Wednesday, May 27, 2020

WHATEVER IT IS I’M AGAINST IT [241]



Warning: I came across something that made me think of the eternal British phrase, “you what?!”


I am currently on my third iPad since 2012, and outside of working at home or writing, which I do with a desktop computer, the iPad is my main computer. Because its graphic processor is superior to my bigger machine, my iPad is also my video editor, cutting shots by fractions of a second using the swipe of a finger. 

For these reasons, and because my desktop computer has a keyboard with proper keys, I have never owned a laptop computer. I have not yet encountered the need to take a computer from one place to another, proving how much flexibility I expect of my phone – my iPad has never left the house because I know how much it costs. Whenever I have used another person’s laptop, I either find the trackpad too fiddly, requiring me to plug in an external mouse, or I have tried to press something on the screen, only to realise my error. It does sound odd, but that is just how I work.

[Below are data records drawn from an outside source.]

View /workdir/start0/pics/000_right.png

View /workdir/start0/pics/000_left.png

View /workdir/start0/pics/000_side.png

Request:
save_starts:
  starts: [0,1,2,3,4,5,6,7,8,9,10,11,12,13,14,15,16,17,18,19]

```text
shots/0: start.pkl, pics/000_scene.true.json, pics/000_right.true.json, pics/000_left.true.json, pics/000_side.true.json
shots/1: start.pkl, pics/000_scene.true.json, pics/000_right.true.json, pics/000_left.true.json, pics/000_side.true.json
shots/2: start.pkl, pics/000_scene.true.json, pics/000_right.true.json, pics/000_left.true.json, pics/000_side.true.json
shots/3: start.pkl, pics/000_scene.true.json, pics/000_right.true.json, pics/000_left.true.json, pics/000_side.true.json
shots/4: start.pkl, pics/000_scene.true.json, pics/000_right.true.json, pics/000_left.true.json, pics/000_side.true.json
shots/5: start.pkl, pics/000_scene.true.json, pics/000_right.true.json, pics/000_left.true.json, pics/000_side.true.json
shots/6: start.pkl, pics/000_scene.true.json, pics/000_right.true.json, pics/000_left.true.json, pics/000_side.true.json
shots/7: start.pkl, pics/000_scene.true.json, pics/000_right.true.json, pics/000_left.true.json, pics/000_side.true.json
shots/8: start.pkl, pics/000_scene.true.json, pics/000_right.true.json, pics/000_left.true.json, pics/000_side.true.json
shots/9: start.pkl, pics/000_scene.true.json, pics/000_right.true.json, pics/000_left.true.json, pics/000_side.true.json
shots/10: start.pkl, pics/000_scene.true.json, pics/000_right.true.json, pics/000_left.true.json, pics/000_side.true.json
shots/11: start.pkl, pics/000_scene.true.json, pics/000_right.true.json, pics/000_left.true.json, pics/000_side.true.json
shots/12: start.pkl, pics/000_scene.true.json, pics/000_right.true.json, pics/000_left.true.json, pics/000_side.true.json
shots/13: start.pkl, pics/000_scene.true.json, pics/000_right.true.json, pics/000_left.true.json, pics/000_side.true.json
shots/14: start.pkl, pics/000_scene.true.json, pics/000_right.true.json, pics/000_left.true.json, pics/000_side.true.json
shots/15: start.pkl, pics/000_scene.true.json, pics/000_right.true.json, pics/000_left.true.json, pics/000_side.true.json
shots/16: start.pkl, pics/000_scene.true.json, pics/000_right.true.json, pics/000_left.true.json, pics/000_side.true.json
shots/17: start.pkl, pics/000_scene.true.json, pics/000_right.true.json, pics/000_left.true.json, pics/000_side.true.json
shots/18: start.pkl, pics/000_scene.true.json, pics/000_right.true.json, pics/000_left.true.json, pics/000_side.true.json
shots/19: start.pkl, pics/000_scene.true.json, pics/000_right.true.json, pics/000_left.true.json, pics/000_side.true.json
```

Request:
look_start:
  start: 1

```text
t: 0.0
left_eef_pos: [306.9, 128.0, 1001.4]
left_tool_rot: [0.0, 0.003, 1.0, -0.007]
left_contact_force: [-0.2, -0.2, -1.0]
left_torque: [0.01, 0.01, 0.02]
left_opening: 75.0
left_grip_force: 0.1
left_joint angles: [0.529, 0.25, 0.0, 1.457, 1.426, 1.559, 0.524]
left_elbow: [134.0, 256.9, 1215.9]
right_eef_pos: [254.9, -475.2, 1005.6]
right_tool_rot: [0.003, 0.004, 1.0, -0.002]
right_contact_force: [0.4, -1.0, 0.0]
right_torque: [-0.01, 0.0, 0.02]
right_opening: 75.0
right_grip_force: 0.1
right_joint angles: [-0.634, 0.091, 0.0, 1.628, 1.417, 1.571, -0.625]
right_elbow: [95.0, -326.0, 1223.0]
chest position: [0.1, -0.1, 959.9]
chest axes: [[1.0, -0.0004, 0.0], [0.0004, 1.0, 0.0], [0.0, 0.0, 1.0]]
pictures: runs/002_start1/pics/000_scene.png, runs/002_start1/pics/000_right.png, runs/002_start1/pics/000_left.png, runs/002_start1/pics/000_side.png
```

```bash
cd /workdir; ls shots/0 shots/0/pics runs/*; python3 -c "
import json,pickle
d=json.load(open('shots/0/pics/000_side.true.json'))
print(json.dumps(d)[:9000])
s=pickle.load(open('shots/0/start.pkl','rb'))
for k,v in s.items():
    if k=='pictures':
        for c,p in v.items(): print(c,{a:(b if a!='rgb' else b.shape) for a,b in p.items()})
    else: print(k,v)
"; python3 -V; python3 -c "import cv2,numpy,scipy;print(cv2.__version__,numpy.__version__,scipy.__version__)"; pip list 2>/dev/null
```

What I can’t understand is the release of keyboards for the iPad that include a trackpad. The first iPad went on sale in 2010, and anyone that needed to continue with a separate keyboard and mouse, or are not in a position to use a touch screen, will have found their own solution by now – I’m guessing this is Apple’s way of mopping up anyone that wants both a tablet and a laptop, but not one of each, although the combined cost of an iPad plus a Magic Keyboard, whether it includes a trackpad or not, passes the cost of many laptop computers.

Doesn’t a tablet computer also come with a trackpad the size of the screen? I can see Apple’s Magic Keyboard supports the gestures you would usually make on the screen, like using two fingers to zoom in or out of a web page or other object, but having the trackpad there does not instantly tell you to use that instead of the screen. Placing your finger on the trackpad, or moving a mouse creates a small blue circle on the screen, like a target on the old game show “The Golden Shot,” but again, you could point straight at the target.

There has been a great amount of convergence in technology over the last few decades, as evidenced by few people having a camera separate from their phone, or a television that does not access the internet. But adding a cursor to the screen of an iPad suggests a couple of threads are being unpicked. The primacy of the finger, over a stylus in operating an iPad was already challenged by the introduction of an electric Apple Pencil in 2015, in the name of productivity apps like Adobe Photoshop. Perhaps you can use your fingers at home, but not at work, just like you expect an expensive restaurant to provide you with a knife and fork.

I don’t know what point I want to make, as this is my reacting to something that doesn’t sound right, but what helps others to work changes how I would work, so therefore, I’m not doing it.